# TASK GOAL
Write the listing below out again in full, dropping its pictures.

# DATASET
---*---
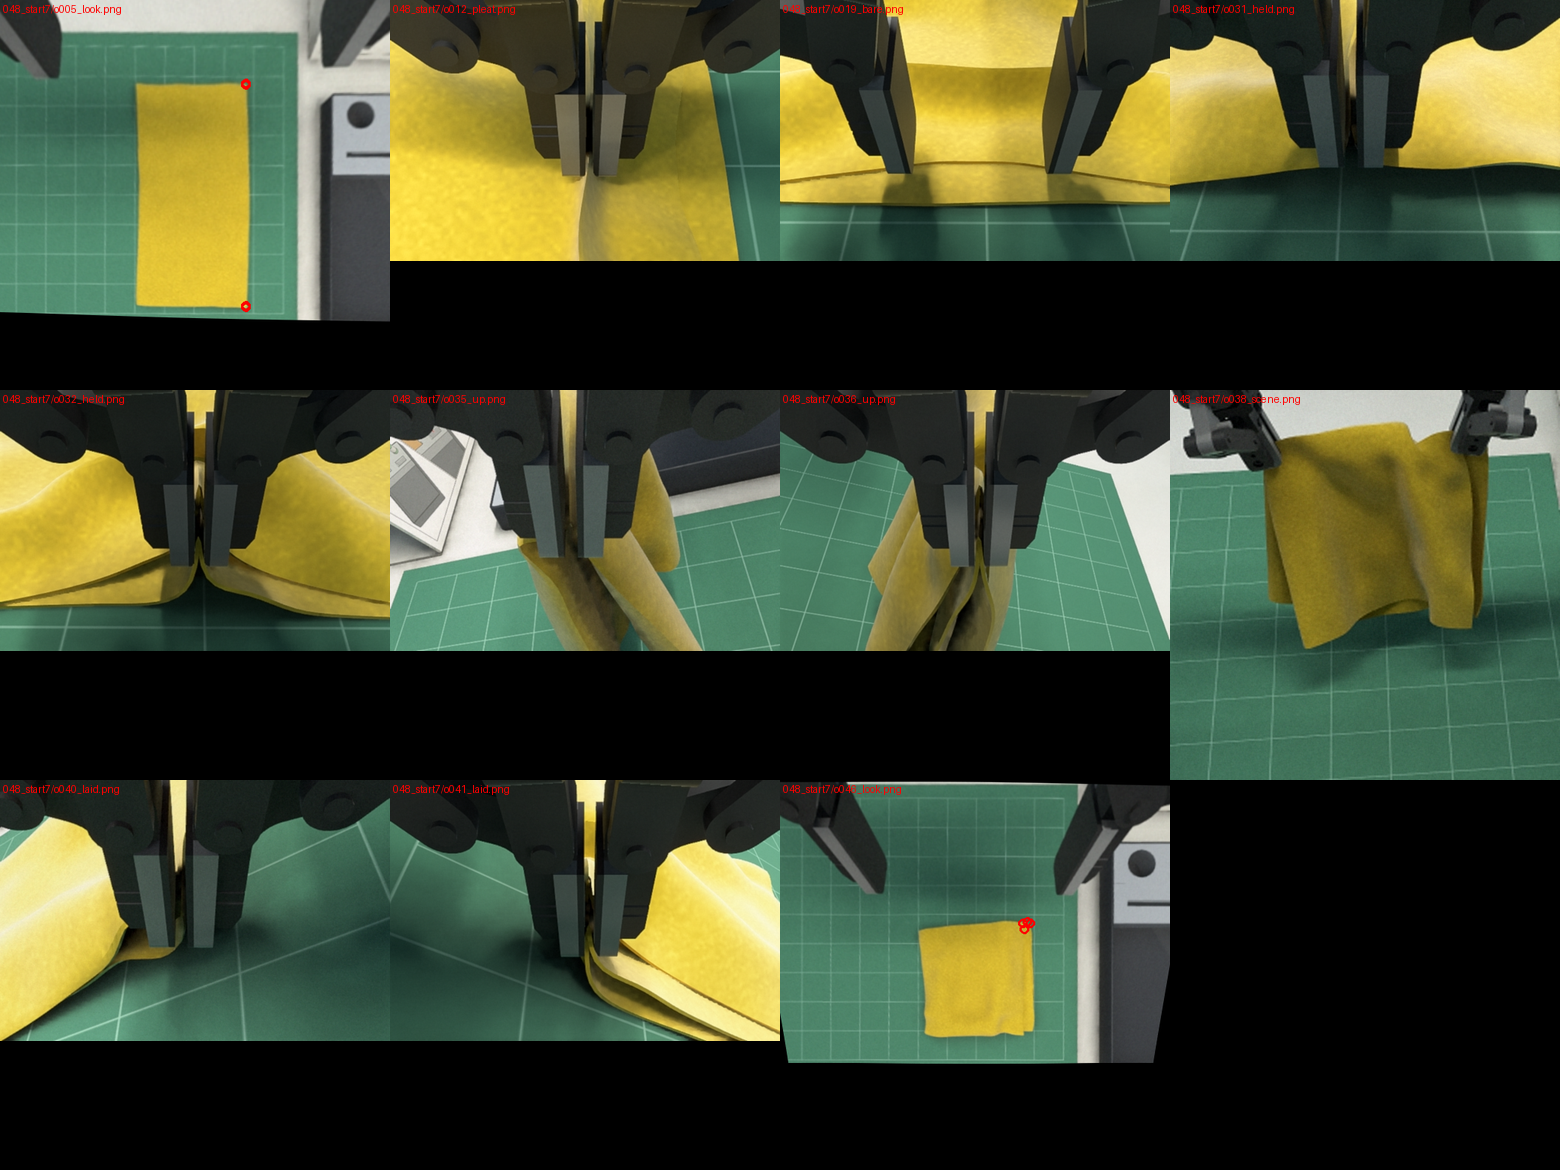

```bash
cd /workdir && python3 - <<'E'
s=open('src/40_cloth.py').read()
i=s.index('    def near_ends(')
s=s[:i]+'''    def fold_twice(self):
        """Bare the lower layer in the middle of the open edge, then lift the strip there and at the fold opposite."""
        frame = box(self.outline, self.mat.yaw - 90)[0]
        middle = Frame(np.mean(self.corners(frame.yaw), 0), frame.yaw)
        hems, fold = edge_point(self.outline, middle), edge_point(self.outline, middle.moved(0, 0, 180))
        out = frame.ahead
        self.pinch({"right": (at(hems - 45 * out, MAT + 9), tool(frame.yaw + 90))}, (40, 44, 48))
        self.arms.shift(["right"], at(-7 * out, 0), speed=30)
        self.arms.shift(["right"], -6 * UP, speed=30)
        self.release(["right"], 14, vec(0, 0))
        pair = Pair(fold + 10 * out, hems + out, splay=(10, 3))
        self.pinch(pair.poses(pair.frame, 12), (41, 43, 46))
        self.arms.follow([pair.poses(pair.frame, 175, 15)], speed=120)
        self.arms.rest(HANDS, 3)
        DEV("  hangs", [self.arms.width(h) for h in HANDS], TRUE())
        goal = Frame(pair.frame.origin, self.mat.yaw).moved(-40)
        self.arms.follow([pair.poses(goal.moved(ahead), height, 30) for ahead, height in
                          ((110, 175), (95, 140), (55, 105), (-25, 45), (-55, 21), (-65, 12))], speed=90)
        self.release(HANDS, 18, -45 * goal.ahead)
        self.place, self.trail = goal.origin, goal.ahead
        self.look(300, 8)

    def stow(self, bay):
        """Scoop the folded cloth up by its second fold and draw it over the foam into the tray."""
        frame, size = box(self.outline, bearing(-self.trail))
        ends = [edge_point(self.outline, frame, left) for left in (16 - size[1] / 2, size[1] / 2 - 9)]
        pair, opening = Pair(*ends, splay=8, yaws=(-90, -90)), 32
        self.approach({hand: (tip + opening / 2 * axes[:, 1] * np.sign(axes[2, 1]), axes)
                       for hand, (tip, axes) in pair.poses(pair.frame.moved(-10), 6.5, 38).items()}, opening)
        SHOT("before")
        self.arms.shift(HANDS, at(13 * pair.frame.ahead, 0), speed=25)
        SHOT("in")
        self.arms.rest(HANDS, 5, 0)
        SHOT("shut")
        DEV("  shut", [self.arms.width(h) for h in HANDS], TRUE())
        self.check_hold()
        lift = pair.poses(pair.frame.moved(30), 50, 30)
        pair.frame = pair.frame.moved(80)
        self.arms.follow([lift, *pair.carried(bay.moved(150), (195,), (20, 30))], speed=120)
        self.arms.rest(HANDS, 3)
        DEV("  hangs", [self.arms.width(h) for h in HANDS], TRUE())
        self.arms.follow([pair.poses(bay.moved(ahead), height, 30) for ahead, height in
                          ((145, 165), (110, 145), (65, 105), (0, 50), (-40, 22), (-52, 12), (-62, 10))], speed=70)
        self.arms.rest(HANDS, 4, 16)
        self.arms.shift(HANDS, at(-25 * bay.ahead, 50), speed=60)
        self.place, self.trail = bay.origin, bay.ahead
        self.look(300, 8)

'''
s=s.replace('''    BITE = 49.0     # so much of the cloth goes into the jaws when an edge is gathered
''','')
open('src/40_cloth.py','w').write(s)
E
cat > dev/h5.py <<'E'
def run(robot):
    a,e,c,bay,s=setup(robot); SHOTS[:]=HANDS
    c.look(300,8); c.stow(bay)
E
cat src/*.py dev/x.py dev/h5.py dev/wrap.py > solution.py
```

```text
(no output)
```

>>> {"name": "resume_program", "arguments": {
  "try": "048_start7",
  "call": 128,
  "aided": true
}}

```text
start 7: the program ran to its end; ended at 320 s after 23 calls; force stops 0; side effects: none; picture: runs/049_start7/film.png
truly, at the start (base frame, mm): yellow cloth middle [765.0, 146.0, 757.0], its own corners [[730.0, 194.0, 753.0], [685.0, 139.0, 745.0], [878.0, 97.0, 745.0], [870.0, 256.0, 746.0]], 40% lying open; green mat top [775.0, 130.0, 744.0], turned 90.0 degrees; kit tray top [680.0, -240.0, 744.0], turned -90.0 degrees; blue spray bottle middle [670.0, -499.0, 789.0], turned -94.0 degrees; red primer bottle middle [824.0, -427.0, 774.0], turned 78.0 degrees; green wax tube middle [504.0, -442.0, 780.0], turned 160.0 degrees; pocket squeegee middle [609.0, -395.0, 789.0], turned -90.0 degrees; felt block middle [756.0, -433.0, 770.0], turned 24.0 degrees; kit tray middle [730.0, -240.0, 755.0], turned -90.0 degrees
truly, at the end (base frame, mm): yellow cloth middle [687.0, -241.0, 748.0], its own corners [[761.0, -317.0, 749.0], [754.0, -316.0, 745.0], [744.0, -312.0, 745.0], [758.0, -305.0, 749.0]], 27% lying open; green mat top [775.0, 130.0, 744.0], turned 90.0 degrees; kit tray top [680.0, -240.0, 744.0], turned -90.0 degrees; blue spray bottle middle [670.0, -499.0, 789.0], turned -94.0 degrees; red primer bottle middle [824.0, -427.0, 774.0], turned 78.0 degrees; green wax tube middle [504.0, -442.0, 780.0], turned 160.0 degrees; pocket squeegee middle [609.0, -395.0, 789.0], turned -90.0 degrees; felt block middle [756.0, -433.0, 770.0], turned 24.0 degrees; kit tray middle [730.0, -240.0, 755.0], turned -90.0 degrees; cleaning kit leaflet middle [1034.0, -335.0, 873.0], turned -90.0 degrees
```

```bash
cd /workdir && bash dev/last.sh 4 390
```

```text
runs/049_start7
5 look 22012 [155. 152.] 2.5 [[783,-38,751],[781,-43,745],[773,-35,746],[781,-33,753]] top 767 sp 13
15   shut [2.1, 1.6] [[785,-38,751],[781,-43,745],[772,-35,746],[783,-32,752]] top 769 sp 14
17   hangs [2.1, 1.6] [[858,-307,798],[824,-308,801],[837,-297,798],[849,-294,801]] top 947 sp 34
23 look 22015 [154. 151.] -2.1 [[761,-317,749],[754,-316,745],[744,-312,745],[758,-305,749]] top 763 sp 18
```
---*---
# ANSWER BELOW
```bash
cd /workdir && python3 - <<'E'
s=open('src/40_cloth.py').read()
i=s.index('    def near_ends(')
s=s[:i]+'''    def fold_twice(self):
        """Bare the lower layer in the middle of the open edge, then lift the strip there and at the fold opposite."""
        frame = box(self.outline, self.mat.yaw - 90)[0]
        middle = Frame(np.mean(self.corners(frame.yaw), 0), frame.yaw)
        hems, fold = edge_point(self.outline, middle), edge_point(self.outline, middle.moved(0, 0, 180))
        out = frame.ahead
        self.pinch({"right": (at(hems - 45 * out, MAT + 9), tool(frame.yaw + 90))}, (40, 44, 48))
        self.arms.shift(["right"], at(-7 * out, 0), speed=30)
        self.arms.shift(["right"], -6 * UP, speed=30)
        self.release(["right"], 14, vec(0, 0))
        pair = Pair(fold + 10 * out, hems + out, splay=(10, 3))
        self.pinch(pair.poses(pair.frame, 12), (41, 43, 46))
        self.arms.follow([pair.poses(pair.frame, 175, 15)], speed=120)
        self.arms.rest(HANDS, 3)
        DEV("  hangs", [self.arms.width(h) for h in HANDS], TRUE())
        goal = Frame(pair.frame.origin, self.mat.yaw).moved(-40)
        self.arms.follow([pair.poses(goal.moved(ahead), height, 30) for ahead, height in
                          ((110, 175), (95, 140), (55, 105), (-25, 45), (-55, 21), (-65, 12))], speed=90)
        self.release(HANDS, 18, -45 * goal.ahead)
        self.place, self.trail = goal.origin, goal.ahead
        self.look(300, 8)

    def stow(self, bay):
        """Scoop the folded cloth up by its second fold and draw it over the foam into the tray."""
        frame, size = box(self.outline, bearing(-self.trail))
        ends = [edge_point(self.outline, frame, left) for left in (16 - size[1] / 2, size[1] / 2 - 9)]
        pair, opening = Pair(*ends, splay=8, yaws=(-90, -90)), 32
        self.approach({hand: (tip + opening / 2 * axes[:, 1] * np.sign(axes[2, 1]), axes)
                       for hand, (tip, axes) in pair.poses(pair.frame.moved(-10), 6.5, 38).items()}, opening)
        SHOT("before")
        self.arms.shift(HANDS, at(13 * pair.frame.ahead, 0), speed=25)
        SHOT("in")
        self.arms.rest(HANDS, 5, 0)
        SHOT("shut")
        DEV("  shut", [self.arms.width(h) for h in HANDS], TRUE())
        self.check_hold()
        lift = pair.poses(pair.frame.moved(30), 50, 30)
        pair.frame = pair.frame.moved(80)
        self.arms.follow([lift, *pair.carried(bay.moved(150), (195,), (20, 30))], speed=120)
        self.arms.rest(HANDS, 3)
        DEV("  hangs", [self.arms.width(h) for h in HANDS], TRUE())
        self.arms.follow([pair.poses(bay.moved(ahead), height, 30) for ahead, height in
                          ((145, 165), (110, 145), (65, 105), (0, 50), (-40, 22), (-52, 12), (-62, 10))], speed=70)
        self.arms.rest(HANDS, 4, 16)
        self.arms.shift(HANDS, at(-25 * bay.ahead, 50), speed=60)
        self.place, self.trail = bay.origin, bay.ahead
        self.look(300, 8)

'''
s=s.replace('''    BITE = 49.0     # so much of the cloth goes into the jaws when an edge is gathered
''','')
open('src/40_cloth.py','w').write(s)
E
cat > dev/h5.py <<'E'
def run(robot):
    a,e,c,bay,s=setup(robot); SHOTS[:]=HANDS
    c.look(300,8); c.stow(bay)
E
cat src/*.py dev/x.py dev/h5.py dev/wrap.py > solution.py
```

```text
(no output)
```

>>> {"name": "resume_program", "arguments": {
  "try": "048_start7",
  "call": 128,
  "aided": true
}}

```text
start 7: the program ran to its end; ended at 320 s after 23 calls; force stops 0; side effects: none; picture: runs/049_start7/film.png
truly, at the start (base frame, mm): yellow cloth middle [765.0, 146.0, 757.0], its own corners [[730.0, 194.0, 753.0], [685.0, 139.0, 745.0], [878.0, 97.0, 745.0], [870.0, 256.0, 746.0]], 40% lying open; green mat top [775.0, 130.0, 744.0], turned 90.0 degrees; kit tray top [680.0, -240.0, 744.0], turned -90.0 degrees; blue spray bottle middle [670.0, -499.0, 789.0], turned -94.0 degrees; red primer bottle middle [824.0, -427.0, 774.0], turned 78.0 degrees; green wax tube middle [504.0, -442.0, 780.0], turned 160.0 degrees; pocket squeegee middle [609.0, -395.0, 789.0], turned -90.0 degrees; felt block middle [756.0, -433.0, 770.0], turned 24.0 degrees; kit tray middle [730.0, -240.0, 755.0], turned -90.0 degrees
truly, at the end (base frame, mm): yellow cloth middle [687.0, -241.0, 748.0], its own corners [[761.0, -317.0, 749.0], [754.0, -316.0, 745.0], [744.0, -312.0, 745.0], [758.0, -305.0, 749.0]], 27% lying open; green mat top [775.0, 130.0, 744.0], turned 90.0 degrees; kit tray top [680.0, -240.0, 744.0], turned -90.0 degrees; blue spray bottle middle [670.0, -499.0, 789.0], turned -94.0 degrees; red primer bottle middle [824.0, -427.0, 774.0], turned 78.0 degrees; green wax tube middle [504.0, -442.0, 780.0], turned 160.0 degrees; pocket squeegee middle [609.0, -395.0, 789.0], turned -90.0 degrees; felt block middle [756.0, -433.0, 770.0], turned 24.0 degrees; kit tray middle [730.0, -240.0, 755.0], turned -90.0 degrees; cleaning kit leaflet middle [1034.0, -335.0, 873.0], turned -90.0 degrees
```

```bash
cd /workdir && bash dev/last.sh 4 390
```

```text
runs/049_start7
5 look 22012 [155. 152.] 2.5 [[783,-38,751],[781,-43,745],[773,-35,746],[781,-33,753]] top 767 sp 13
15   shut [2.1, 1.6] [[785,-38,751],[781,-43,745],[772,-35,746],[783,-32,752]] top 769 sp 14
17   hangs [2.1, 1.6] [[858,-307,798],[824,-308,801],[837,-297,798],[849,-294,801]] top 947 sp 34
23 look 22015 [154. 151.] -2.1 [[761,-317,749],[754,-316,745],[744,-312,745],[758,-305,749]] top 763 sp 18
```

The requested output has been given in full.